Wie berücksichtigen Sie den kulturellen und sozialen Hintergrund der Mitarbeiterinnen bei der Gestaltung von Räumen in internationalen Hotels?

Wir versuchen bei der Gestaltung die Mitarbeiter im Zuge eines Workshops miteinzubeziehen. Einerseits funktional als auch atmosphärisch. Dies gilt für die Gestaltung des gesamten Hauses.
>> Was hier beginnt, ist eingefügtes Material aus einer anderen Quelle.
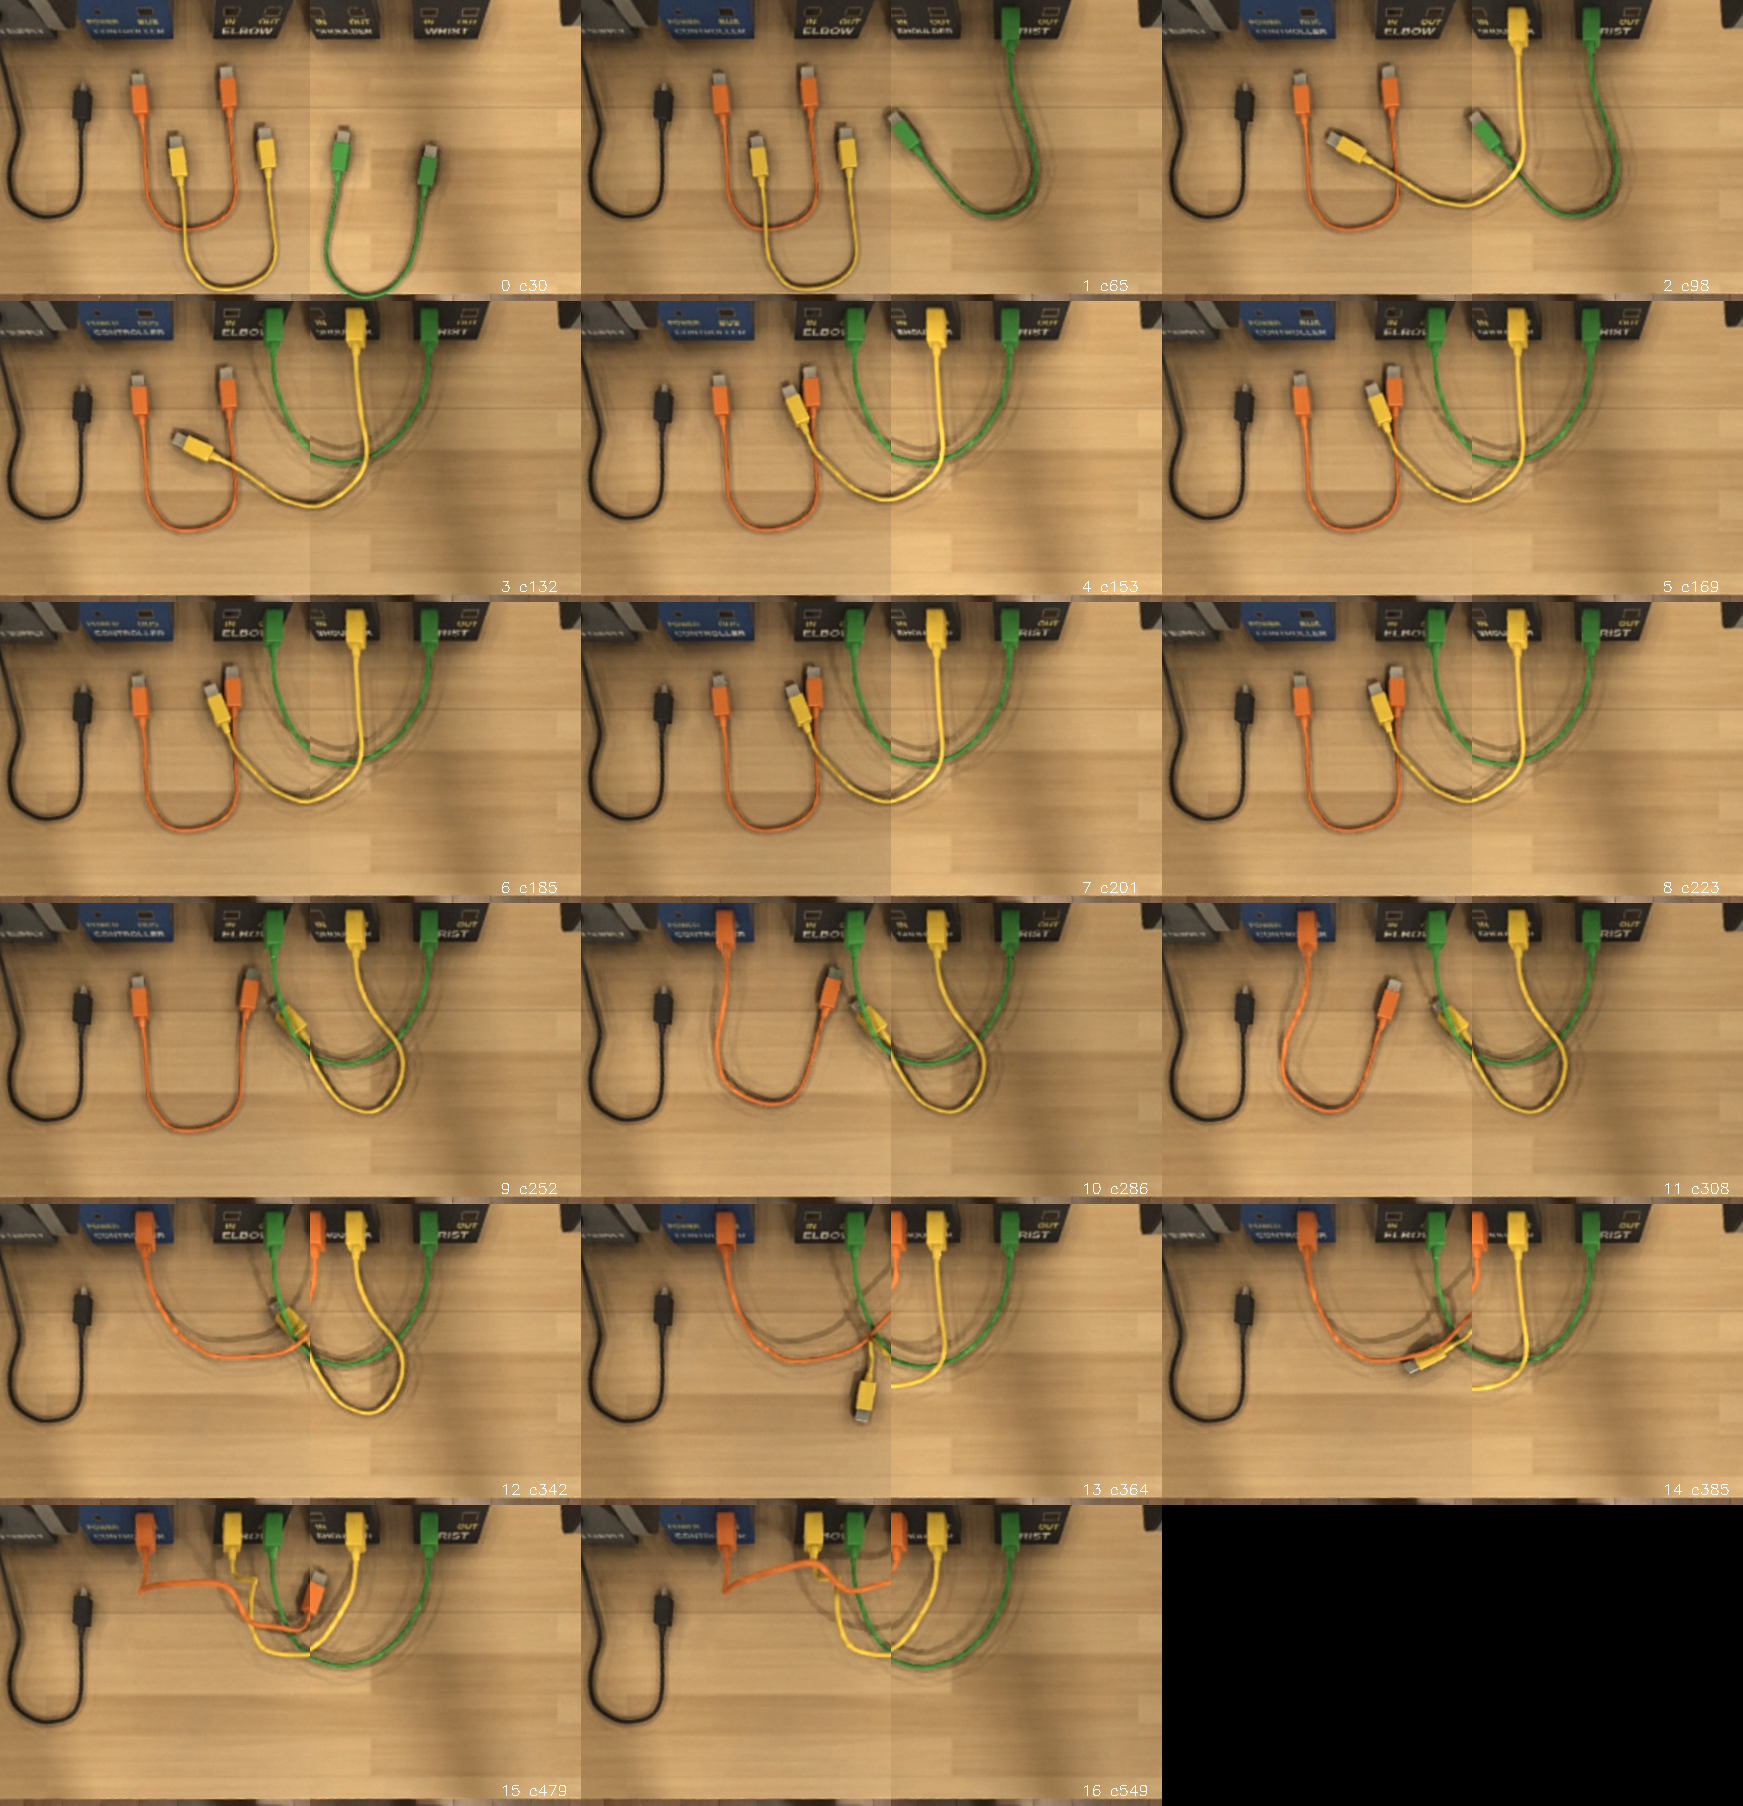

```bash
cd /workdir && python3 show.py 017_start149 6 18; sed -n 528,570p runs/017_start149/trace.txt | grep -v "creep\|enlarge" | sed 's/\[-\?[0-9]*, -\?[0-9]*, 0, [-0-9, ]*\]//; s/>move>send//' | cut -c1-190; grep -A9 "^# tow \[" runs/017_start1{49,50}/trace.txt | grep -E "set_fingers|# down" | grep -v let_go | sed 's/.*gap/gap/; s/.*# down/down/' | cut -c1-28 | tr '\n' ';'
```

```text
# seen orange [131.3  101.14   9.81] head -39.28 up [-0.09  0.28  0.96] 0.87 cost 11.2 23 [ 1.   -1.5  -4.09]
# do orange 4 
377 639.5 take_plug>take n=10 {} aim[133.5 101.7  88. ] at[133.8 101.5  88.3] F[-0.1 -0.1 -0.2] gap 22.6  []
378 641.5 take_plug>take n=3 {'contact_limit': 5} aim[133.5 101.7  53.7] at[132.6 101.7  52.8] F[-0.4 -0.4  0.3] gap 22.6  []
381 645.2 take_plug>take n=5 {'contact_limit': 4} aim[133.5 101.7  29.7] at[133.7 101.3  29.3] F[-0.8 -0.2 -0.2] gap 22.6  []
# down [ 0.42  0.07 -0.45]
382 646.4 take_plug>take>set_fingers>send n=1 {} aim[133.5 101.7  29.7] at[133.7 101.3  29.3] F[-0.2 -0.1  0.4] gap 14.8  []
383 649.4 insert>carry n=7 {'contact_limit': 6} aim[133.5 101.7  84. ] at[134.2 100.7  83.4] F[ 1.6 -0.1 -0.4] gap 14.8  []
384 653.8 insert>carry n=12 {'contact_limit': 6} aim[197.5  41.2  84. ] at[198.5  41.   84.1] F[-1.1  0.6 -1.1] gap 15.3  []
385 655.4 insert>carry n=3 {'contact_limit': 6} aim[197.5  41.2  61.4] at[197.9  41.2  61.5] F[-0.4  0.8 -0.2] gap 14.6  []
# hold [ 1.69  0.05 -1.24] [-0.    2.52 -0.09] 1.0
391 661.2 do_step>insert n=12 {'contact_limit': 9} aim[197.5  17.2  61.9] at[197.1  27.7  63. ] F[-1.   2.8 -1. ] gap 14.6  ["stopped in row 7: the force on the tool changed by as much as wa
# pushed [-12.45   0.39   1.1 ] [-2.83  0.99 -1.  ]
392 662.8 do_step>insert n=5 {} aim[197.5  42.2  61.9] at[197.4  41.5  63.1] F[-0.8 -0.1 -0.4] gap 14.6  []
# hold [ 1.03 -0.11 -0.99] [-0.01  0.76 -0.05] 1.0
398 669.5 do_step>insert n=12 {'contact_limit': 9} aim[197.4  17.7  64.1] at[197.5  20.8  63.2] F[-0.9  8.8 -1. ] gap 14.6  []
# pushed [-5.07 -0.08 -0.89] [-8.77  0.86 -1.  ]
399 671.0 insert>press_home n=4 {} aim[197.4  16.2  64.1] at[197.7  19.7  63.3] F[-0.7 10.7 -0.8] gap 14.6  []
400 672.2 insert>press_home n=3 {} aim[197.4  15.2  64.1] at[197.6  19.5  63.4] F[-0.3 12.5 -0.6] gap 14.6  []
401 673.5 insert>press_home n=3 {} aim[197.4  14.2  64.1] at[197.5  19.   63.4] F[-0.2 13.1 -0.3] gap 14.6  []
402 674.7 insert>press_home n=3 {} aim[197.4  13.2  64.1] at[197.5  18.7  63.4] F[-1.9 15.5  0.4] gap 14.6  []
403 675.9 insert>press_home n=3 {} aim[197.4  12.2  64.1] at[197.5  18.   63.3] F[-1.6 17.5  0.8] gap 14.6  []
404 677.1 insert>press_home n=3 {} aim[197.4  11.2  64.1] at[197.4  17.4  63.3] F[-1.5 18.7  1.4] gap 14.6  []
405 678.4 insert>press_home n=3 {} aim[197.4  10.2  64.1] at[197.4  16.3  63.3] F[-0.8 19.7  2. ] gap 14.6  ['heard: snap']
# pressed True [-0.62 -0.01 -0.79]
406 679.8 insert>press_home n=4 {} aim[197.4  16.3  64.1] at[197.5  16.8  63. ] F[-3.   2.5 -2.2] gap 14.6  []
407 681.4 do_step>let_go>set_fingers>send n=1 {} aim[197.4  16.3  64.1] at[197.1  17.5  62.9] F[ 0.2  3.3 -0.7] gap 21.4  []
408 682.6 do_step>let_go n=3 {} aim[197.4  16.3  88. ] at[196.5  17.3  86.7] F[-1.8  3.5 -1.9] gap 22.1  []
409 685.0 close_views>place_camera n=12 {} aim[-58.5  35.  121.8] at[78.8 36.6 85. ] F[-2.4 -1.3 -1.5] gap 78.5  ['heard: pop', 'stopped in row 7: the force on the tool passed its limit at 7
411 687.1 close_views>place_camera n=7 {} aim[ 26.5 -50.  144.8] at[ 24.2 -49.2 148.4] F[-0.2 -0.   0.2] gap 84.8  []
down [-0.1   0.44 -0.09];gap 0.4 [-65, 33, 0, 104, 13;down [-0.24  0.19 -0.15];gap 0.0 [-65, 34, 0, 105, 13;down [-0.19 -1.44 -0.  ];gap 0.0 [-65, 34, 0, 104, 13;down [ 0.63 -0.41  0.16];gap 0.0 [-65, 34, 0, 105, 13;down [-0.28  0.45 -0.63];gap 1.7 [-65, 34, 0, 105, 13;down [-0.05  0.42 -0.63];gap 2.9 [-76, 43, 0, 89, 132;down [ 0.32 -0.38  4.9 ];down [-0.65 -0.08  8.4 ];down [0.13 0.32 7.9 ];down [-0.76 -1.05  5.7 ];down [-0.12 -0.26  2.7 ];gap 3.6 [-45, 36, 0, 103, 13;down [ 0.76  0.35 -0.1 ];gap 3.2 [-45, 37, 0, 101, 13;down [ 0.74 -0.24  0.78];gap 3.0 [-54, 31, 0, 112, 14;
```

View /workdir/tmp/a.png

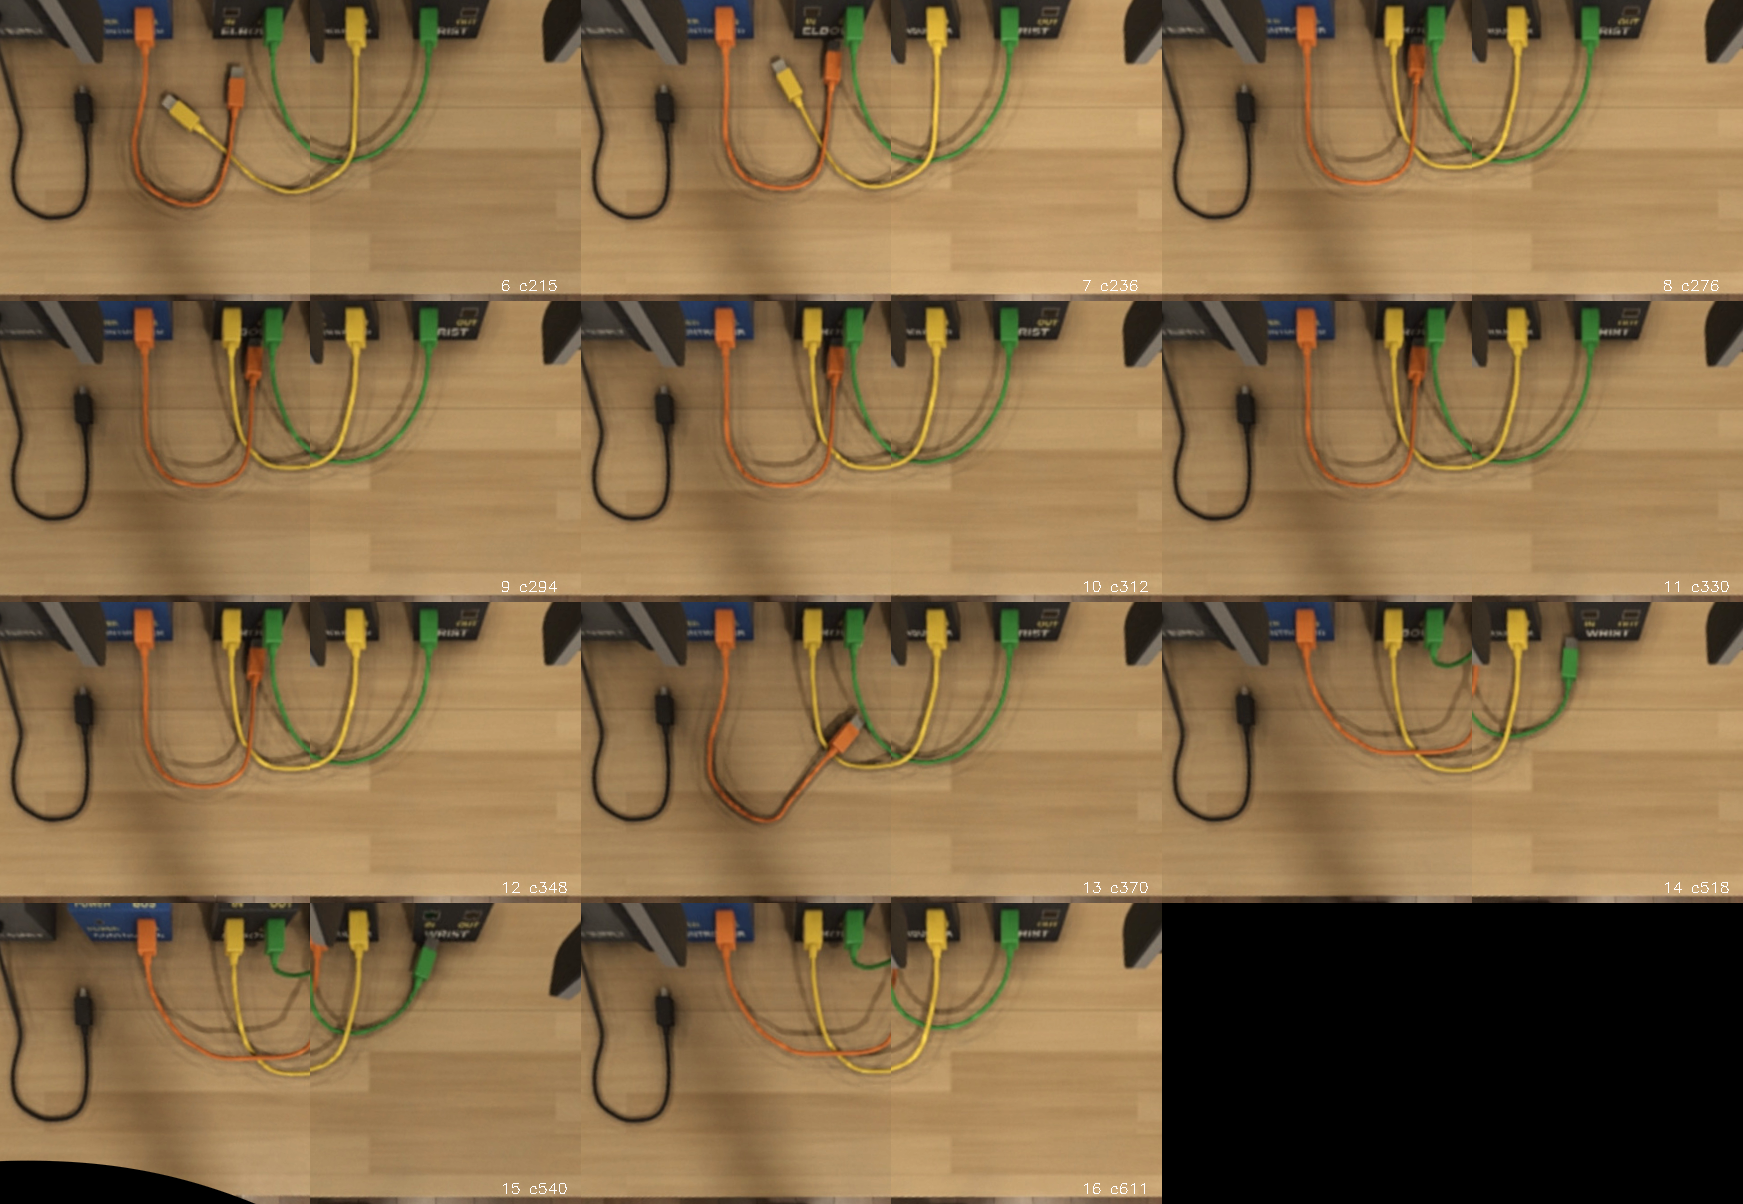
Wie bereits erwähnt, soll sich ein „roter Faden“ durch den Betrieb ziehen. Bis dato haben kulturelle oder soziale Hintergründe keine Rolle gespielt bzw. wurden von den Mitarbeitern nicht explizit gefordert.


Über »Meindl Cavar Concepts«:

»Meindl Cavar Concepts« ist ein prämiertes Ingenieurbüro für Innenarchitektur, welches unter der Leitung von Gründerin Yvonne Meindl-Cavar Projekte in den Bereichen Hotellerie, Gastronomie & Arbeitswelten realisiert. Das Leistungsspektrum umfasst Gestaltungskonzepte, Grundriss- und Detailplanung, Möbelauswahl sowie die künstlerische Oberleitung.